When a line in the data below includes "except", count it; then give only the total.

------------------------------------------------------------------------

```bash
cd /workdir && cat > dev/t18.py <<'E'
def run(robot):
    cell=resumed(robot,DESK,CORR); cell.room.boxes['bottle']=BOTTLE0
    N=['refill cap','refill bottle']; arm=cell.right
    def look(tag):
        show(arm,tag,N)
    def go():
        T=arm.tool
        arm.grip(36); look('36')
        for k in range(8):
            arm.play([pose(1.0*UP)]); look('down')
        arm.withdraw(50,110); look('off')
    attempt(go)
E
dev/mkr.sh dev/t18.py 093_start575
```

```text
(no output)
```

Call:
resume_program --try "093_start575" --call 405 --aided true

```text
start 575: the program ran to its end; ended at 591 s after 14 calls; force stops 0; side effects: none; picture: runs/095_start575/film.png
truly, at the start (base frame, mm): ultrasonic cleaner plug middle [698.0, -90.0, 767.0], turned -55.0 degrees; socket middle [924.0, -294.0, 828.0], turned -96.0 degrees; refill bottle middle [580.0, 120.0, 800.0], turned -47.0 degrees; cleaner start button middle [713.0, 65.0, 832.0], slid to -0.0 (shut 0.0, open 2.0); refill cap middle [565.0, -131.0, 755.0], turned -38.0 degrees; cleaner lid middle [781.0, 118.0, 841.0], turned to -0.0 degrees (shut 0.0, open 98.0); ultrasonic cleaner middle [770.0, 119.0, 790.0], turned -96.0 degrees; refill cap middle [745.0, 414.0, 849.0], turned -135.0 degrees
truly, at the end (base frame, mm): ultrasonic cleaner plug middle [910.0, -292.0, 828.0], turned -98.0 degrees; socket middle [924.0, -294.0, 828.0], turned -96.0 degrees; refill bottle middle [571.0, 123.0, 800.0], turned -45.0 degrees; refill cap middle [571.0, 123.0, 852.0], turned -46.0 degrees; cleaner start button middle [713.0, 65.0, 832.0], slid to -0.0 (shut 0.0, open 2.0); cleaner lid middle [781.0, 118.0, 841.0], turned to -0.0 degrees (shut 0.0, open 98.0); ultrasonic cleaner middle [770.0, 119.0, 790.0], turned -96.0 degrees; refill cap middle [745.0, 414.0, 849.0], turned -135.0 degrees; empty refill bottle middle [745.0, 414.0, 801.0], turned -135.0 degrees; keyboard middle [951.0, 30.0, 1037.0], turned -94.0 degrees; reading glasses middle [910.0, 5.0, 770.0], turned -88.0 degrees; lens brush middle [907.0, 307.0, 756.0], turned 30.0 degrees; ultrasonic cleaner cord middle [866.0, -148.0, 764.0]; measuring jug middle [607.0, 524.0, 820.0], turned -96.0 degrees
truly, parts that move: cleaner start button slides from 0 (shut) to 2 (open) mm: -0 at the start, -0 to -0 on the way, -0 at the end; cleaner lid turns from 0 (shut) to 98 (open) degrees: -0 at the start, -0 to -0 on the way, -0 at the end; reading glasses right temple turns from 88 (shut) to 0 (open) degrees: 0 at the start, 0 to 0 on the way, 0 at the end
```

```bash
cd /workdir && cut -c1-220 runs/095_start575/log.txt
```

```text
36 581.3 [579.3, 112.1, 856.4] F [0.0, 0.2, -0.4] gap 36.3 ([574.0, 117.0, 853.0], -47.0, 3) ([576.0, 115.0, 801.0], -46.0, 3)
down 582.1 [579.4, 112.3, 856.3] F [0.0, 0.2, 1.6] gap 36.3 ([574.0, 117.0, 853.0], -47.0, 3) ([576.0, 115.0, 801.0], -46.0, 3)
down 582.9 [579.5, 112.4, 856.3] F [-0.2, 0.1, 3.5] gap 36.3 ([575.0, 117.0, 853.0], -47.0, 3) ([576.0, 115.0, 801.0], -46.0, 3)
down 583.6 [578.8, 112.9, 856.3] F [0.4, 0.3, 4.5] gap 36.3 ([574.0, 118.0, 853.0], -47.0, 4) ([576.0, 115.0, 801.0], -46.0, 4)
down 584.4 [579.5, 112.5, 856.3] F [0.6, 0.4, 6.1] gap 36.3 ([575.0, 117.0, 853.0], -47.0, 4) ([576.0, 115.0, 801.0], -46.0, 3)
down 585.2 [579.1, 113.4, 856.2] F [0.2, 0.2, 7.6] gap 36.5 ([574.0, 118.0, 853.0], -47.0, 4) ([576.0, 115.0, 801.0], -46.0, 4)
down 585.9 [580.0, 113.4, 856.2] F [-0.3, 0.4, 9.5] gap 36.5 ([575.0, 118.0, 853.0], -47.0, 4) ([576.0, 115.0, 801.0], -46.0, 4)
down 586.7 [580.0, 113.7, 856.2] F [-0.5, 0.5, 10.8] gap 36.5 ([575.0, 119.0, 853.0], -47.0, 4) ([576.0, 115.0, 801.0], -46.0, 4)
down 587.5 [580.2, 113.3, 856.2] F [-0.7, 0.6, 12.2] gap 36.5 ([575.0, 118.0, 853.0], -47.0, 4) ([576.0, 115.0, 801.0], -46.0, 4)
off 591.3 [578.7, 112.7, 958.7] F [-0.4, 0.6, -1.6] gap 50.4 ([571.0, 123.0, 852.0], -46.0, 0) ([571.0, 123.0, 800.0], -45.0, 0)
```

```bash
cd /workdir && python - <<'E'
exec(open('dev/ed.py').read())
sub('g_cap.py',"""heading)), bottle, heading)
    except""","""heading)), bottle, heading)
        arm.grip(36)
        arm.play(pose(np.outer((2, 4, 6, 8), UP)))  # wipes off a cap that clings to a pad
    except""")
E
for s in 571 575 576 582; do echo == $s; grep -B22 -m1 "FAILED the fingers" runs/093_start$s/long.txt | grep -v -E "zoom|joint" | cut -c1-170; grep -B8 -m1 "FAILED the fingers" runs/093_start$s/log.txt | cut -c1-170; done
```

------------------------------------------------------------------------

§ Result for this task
2